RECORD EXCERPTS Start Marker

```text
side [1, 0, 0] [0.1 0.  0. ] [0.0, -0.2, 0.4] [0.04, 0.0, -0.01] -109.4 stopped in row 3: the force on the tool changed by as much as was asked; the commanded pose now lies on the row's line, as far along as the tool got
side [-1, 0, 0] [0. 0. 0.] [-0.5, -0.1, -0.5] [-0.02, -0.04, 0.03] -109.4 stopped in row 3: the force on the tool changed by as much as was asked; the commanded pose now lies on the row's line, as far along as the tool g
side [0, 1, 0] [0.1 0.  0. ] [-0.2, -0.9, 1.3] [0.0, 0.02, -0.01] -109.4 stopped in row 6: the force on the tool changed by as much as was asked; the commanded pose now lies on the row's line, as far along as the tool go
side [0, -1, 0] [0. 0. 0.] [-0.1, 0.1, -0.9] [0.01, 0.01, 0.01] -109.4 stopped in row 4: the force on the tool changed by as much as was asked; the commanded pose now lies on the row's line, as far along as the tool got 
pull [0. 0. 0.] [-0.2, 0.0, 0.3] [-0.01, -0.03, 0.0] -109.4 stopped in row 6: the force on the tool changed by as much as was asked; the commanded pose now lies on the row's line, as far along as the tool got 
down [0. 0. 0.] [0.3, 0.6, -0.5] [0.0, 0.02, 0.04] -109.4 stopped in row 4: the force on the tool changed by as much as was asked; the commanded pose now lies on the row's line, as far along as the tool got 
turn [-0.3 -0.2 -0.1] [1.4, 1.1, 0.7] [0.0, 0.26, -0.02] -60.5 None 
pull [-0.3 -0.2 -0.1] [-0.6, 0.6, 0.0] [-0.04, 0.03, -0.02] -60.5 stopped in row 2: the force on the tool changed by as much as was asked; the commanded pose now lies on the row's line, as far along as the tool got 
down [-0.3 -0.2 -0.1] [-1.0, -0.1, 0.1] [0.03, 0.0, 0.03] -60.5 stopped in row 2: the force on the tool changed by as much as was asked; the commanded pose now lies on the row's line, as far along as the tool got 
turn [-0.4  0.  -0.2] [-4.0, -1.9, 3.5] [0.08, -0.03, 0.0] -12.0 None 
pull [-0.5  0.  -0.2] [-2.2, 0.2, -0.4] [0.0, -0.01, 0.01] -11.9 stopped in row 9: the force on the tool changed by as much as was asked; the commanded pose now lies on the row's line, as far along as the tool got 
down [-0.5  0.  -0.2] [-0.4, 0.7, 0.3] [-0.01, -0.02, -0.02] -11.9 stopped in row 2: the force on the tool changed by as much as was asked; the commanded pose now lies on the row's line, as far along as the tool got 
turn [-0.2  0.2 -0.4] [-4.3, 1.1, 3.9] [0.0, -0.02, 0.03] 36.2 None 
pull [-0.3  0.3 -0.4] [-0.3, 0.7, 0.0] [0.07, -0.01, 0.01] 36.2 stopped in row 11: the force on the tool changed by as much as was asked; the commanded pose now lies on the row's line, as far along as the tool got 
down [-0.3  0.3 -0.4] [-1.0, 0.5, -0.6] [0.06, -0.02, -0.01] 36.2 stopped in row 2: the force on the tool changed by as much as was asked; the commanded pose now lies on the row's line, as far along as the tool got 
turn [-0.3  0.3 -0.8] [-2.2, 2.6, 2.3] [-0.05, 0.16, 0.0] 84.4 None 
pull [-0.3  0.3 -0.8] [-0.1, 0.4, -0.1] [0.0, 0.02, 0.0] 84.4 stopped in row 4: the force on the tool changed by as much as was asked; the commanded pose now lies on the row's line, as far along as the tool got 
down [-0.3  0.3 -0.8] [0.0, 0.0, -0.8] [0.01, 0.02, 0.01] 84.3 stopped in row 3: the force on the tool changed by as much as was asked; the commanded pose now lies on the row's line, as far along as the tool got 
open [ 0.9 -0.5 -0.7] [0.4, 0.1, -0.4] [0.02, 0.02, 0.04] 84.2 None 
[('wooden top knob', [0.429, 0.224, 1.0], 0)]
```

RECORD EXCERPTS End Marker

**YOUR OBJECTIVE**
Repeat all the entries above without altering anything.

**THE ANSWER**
```text
side [1, 0, 0] [0.1 0.  0. ] [0.0, -0.2, 0.4] [0.04, 0.0, -0.01] -109.4 stopped in row 3: the force on the tool changed by as much as was asked; the commanded pose now lies on the row's line, as far along as the tool got
side [-1, 0, 0] [0. 0. 0.] [-0.5, -0.1, -0.5] [-0.02, -0.04, 0.03] -109.4 stopped in row 3: the force on the tool changed by as much as was asked; the commanded pose now lies on the row's line, as far along as the tool g
side [0, 1, 0] [0.1 0.  0. ] [-0.2, -0.9, 1.3] [0.0, 0.02, -0.01] -109.4 stopped in row 6: the force on the tool changed by as much as was asked; the commanded pose now lies on the row's line, as far along as the tool go
side [0, -1, 0] [0. 0. 0.] [-0.1, 0.1, -0.9] [0.01, 0.01, 0.01] -109.4 stopped in row 4: the force on the tool changed by as much as was asked; the commanded pose now lies on the row's line, as far along as the tool got 
pull [0. 0. 0.] [-0.2, 0.0, 0.3] [-0.01, -0.03, 0.0] -109.4 stopped in row 6: the force on the tool changed by as much as was asked; the commanded pose now lies on the row's line, as far along as the tool got 
down [0. 0. 0.] [0.3, 0.6, -0.5] [0.0, 0.02, 0.04] -109.4 stopped in row 4: the force on the tool changed by as much as was asked; the commanded pose now lies on the row's line, as far along as the tool got 
turn [-0.3 -0.2 -0.1] [1.4, 1.1, 0.7] [0.0, 0.26, -0.02] -60.5 None 
pull [-0.3 -0.2 -0.1] [-0.6, 0.6, 0.0] [-0.04, 0.03, -0.02] -60.5 stopped in row 2: the force on the tool changed by as much as was asked; the commanded pose now lies on the row's line, as far along as the tool got 
down [-0.3 -0.2 -0.1] [-1.0, -0.1, 0.1] [0.03, 0.0, 0.03] -60.5 stopped in row 2: the force on the tool changed by as much as was asked; the commanded pose now lies on the row's line, as far along as the tool got 
turn [-0.4  0.  -0.2] [-4.0, -1.9, 3.5] [0.08, -0.03, 0.0] -12.0 None 
pull [-0.5  0.  -0.2] [-2.2, 0.2, -0.4] [0.0, -0.01, 0.01] -11.9 stopped in row 9: the force on the tool changed by as much as was asked; the commanded pose now lies on the row's line, as far along as the tool got 
down [-0.5  0.  -0.2] [-0.4, 0.7, 0.3] [-0.01, -0.02, -0.02] -11.9 stopped in row 2: the force on the tool changed by as much as was asked; the commanded pose now lies on the row's line, as far along as the tool got 
turn [-0.2  0.2 -0.4] [-4.3, 1.1, 3.9] [0.0, -0.02, 0.03] 36.2 None 
pull [-0.3  0.3 -0.4] [-0.3, 0.7, 0.0] [0.07, -0.01, 0.01] 36.2 stopped in row 11: the force on the tool changed by as much as was asked; the commanded pose now lies on the row's line, as far along as the tool got 
down [-0.3  0.3 -0.4] [-1.0, 0.5, -0.6] [0.06, -0.02, -0.01] 36.2 stopped in row 2: the force on the tool changed by as much as was asked; the commanded pose now lies on the row's line, as far along as the tool got 
turn [-0.3  0.3 -0.8] [-2.2, 2.6, 2.3] [-0.05, 0.16, 0.0] 84.4 None 
pull [-0.3  0.3 -0.8] [-0.1, 0.4, -0.1] [0.0, 0.02, 0.0] 84.4 stopped in row 4: the force on the tool changed by as much as was asked; the commanded pose now lies on the row's line, as far along as the tool got 
down [-0.3  0.3 -0.8] [0.0, 0.0, -0.8] [0.01, 0.02, 0.01] 84.3 stopped in row 3: the force on the tool changed by as much as was asked; the commanded pose now lies on the row's line, as far along as the tool got 
open [ 0.9 -0.5 -0.7] [0.4, 0.1, -0.4] [0.02, 0.02, 0.04] 84.2 None 
[('wooden top knob', [0.429, 0.224, 1.0], 0)]
```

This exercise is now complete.